Ya sé que mucha gente carece de una formación con la que todo esto sea fácil. También que toda creación implica,-primero y principalmente-, que la persona se haya construido a sí misma, haya alcanzado esa madurez que la hace saberse única, irrepetible e impredecible. Para escribir es, igualmente, indispensable haberse acercado a los otros, haberlos intuido en la analogía, en eso que tienen de casi igual pero distinto de uno mismo. Leer, leer, haber leído es el camino de los encuentros más íntimos.

Un taller de escritura debe ser, sobre todo, una oportunidad para encontrarse, para descubrirse, para saberse. Debe ser una ocasión para acercarse a los otros, para descubrirlos en sus obras, para adquirir un lenguaje que permita estos intercambios de persona a persona y de cada uno consigo mismo.

Por lo general, los talleres no son nada de eso. Son un recetario de esquemas, formas,- muletas en definitiva-, para que anden los que podrían muy bien andar solos si les diera la oportunidad de descubrir que tienen piernas de las que se pueden servir.

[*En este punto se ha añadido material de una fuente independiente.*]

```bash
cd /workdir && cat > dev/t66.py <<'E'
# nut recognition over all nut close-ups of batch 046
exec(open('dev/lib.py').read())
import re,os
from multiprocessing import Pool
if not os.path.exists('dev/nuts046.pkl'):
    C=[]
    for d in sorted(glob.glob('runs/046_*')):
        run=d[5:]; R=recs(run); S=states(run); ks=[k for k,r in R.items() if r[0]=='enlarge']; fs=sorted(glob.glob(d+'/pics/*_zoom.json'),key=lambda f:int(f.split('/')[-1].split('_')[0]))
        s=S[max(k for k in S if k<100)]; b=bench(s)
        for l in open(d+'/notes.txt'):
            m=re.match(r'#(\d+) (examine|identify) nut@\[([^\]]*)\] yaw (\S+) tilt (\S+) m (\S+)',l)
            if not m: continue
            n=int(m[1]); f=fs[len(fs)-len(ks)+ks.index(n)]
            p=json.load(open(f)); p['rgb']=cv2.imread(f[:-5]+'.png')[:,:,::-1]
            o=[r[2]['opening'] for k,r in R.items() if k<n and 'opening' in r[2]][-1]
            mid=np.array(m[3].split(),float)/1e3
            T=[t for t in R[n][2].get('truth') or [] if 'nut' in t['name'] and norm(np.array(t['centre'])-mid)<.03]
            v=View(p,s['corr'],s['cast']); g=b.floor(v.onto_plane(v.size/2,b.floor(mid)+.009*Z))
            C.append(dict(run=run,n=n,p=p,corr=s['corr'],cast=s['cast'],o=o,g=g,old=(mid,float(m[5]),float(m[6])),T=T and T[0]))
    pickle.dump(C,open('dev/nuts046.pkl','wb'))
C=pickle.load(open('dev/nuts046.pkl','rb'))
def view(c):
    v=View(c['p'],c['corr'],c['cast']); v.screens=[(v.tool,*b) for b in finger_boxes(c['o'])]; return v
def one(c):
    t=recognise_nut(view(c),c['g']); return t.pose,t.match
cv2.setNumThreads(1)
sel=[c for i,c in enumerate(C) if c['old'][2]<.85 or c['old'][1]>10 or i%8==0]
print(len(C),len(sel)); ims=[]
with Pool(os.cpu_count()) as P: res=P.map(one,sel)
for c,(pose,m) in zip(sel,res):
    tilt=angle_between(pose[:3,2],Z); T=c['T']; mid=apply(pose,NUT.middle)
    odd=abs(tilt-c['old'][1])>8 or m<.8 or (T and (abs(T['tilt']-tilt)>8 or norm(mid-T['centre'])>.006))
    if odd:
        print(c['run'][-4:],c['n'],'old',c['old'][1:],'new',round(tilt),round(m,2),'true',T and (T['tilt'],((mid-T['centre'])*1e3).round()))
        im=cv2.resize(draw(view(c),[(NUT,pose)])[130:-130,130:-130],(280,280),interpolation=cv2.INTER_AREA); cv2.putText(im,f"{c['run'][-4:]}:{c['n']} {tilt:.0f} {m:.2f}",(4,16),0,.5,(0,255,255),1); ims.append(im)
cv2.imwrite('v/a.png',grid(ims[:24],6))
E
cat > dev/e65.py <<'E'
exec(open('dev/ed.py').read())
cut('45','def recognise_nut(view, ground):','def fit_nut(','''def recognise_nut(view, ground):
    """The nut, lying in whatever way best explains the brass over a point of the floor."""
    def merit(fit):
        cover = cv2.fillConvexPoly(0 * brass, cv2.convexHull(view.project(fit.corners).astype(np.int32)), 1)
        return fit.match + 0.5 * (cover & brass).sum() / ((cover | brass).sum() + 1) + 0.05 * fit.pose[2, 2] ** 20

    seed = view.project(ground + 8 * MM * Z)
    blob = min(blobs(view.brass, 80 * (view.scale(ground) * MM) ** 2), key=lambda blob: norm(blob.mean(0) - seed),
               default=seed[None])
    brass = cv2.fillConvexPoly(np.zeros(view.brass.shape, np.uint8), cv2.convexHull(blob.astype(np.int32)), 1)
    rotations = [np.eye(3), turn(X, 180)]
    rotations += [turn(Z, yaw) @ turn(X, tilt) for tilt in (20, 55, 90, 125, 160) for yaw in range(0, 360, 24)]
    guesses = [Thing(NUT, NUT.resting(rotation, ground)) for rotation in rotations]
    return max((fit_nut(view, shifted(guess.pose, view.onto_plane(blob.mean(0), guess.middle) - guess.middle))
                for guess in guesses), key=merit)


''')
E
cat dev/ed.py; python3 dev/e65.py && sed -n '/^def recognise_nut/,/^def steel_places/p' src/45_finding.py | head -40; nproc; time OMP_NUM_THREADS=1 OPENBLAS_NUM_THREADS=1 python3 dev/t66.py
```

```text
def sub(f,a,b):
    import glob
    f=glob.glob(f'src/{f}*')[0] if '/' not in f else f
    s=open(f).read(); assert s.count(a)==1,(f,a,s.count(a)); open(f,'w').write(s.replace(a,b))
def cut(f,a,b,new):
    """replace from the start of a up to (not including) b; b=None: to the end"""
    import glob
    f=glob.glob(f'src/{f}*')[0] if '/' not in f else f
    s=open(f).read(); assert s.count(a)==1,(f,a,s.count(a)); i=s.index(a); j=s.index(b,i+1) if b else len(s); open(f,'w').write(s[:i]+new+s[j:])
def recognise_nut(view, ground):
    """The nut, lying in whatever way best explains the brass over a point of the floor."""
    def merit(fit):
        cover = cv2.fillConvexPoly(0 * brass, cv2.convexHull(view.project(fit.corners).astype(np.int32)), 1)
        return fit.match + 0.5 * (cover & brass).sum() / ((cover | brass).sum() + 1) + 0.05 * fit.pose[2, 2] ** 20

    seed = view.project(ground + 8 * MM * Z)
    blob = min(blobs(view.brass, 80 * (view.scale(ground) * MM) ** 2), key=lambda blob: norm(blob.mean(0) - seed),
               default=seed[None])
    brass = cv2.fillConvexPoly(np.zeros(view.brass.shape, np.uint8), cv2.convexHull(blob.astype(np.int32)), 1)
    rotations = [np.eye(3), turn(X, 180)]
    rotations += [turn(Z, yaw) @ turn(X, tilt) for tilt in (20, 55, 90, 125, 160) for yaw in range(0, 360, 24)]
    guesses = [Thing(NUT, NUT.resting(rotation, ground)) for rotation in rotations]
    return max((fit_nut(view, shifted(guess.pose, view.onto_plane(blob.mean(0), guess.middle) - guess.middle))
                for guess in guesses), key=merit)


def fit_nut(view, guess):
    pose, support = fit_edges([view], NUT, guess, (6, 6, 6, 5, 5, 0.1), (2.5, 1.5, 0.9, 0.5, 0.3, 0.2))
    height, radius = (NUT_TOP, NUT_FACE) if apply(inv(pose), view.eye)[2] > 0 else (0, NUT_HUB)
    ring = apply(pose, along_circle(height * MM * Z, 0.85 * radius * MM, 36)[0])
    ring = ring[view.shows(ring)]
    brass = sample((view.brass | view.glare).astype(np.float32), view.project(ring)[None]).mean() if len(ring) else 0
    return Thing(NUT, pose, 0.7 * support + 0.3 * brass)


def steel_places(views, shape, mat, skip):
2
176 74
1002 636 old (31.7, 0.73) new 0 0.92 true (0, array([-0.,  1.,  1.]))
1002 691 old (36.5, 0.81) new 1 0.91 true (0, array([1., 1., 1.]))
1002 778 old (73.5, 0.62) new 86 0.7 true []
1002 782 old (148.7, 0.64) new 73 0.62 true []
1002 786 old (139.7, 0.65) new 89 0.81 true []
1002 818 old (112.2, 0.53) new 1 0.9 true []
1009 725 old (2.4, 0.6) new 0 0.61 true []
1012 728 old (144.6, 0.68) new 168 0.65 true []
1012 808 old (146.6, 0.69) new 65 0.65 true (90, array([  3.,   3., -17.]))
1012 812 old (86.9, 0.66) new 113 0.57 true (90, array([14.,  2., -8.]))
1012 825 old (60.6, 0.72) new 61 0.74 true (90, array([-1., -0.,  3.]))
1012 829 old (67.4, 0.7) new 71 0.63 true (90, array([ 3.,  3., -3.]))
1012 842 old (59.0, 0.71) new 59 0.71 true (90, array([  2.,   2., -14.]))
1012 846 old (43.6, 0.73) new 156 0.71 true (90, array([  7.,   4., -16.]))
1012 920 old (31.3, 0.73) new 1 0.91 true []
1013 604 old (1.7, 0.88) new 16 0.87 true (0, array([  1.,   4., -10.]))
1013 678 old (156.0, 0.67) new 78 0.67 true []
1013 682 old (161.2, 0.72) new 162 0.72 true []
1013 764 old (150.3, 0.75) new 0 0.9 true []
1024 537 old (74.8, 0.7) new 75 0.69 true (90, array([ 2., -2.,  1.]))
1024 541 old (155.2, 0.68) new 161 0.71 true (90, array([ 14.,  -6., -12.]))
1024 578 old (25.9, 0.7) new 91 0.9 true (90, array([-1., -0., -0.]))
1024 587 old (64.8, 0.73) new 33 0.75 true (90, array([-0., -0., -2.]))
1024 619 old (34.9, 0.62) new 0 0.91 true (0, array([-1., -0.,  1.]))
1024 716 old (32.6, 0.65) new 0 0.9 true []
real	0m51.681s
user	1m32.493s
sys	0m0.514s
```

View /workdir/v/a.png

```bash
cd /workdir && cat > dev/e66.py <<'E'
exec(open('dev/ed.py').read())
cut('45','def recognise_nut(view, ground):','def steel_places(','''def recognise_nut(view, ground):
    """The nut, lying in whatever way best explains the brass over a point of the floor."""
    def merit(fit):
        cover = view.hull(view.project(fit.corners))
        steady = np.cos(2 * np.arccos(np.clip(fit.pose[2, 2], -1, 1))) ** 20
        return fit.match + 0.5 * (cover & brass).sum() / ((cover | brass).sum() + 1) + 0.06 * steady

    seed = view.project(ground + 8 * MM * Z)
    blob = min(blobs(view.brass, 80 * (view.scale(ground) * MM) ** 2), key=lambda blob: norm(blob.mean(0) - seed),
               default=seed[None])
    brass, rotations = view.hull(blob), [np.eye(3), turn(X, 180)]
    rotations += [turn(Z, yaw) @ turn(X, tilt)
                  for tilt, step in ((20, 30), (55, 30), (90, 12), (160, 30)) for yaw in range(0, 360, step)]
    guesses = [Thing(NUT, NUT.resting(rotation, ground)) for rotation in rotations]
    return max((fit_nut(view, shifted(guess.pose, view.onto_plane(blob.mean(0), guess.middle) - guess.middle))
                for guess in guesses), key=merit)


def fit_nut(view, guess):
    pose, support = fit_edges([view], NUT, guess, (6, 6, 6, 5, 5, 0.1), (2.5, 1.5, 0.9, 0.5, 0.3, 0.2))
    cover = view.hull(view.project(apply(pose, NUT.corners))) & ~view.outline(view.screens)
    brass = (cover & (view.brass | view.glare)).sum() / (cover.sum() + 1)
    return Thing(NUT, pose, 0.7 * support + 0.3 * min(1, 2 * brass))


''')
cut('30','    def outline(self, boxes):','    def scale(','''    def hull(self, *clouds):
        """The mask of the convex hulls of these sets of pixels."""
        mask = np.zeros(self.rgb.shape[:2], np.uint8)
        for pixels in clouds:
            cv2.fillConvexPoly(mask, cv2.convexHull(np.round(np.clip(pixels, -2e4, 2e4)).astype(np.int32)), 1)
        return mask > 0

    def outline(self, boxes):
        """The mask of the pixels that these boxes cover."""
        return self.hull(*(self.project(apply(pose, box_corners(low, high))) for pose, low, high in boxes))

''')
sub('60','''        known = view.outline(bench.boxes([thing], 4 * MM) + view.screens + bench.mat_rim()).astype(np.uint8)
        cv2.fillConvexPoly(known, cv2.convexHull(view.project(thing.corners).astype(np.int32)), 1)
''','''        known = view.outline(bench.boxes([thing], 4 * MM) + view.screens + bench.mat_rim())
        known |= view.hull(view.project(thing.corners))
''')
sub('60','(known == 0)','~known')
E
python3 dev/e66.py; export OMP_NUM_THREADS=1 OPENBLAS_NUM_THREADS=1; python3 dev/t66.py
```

De todos los que encuentran un placer en escribir, pocos – como sucede con todas las artes – podrán ser verdaderos escritores. Eso no es una carencia en sí mismo. Sólo se convierte en un problema cuando, con una reacción adolescente, el que se ha decidido a escribir queda deslumbrado, sorprendido, maravillado por lo que ha escrito y olvida que lo que nos deslumbra a nosotros mismos no siempre es una luz capaz de iluminar a los otros, lo que nos sorprenden no siempre es algo realmente sorprendente, ni lo que nos parece maravilloso es -sin más y sólo porque nos lo parece-, una maravilla.